Because there is a valid legislative interest in protecting the integrity of official inquiries, See United States v. Bramblett, 348 U.S. 503, 75 S.Ct. 504, 99 L.Ed. 594 (1955); United States v. Gilliland, 312 U.S. 86, 93, 61 S.Ct. 518, 85 L.Ed. 598 (1941), we think the term "jurisdiction" should not be given a narrow or technical meaning for purposes of § 1001, Ogden v. United States, 303 F.2d 724, 742-43 (C.A.9th Cir. 1962); United States v. Adler, 380 F.2d 917, 921-922 (C.A.2d Cir. 1967). A statutory basis for an agency's request for information provides jurisdiction enough to punish fraudulent statements under § 1001.

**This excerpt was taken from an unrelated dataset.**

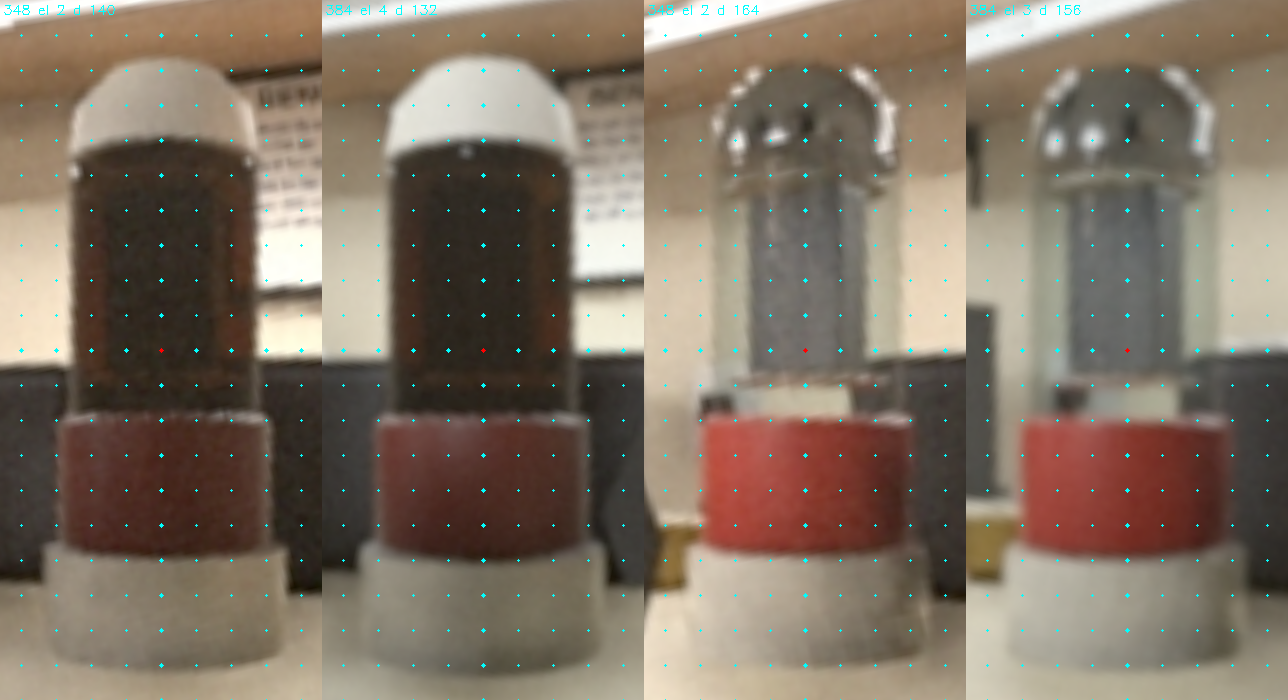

Id. at 70-71, 90 S.Ct. at 359. The Government contends that the statutory jurisdiction of the SEC for purposes of the jurisdictional requirement of section 1001 "goes beyond the Commission's statutory authority to regulate, and includes their authority to investigate to determine whether securities laws are being violated." 3 Brief of Plaintiff-Appellee, p. 10. We need not decide whether statutory authority to investigate, without more, is sufficient to satisfy the jurisdictional requirement of section 1001. 4 In this case there was a sufficient nexus between the subject matter of the SEC investigation which led to defendant's submission of false documents to the SEC and the SEC's regulatory authority to satisfy the jurisdiction requirement of section 1001.

Because of his guilty plea, defendant must demonstrate that the description of his business activities found in the preliminary factual allegations of the indictment, given the applicable law, negates the indictment's conclusory allegation that the false statements made by defendant (and the SEC investigation which prompted them) were within the SEC's jurisdiction. See, supra, pp. 1262-1264. The preliminary factual allegations of the indictment state that defendant "operated a business which sold commodity options to the public . . . (and) caused (his business) to buy and sell commodity futures by use of various commodity brokerage firms." This description of defendant's activities does not absolutely remove them from the legitimate purview of the SEC. Thus, the SEC investigation into these activities had a sufficient jurisdictional base to satisfy the requirement of section 1001.

At the time the SEC began its investigation in 1973, there was general agreement that commodity futures contracts were not...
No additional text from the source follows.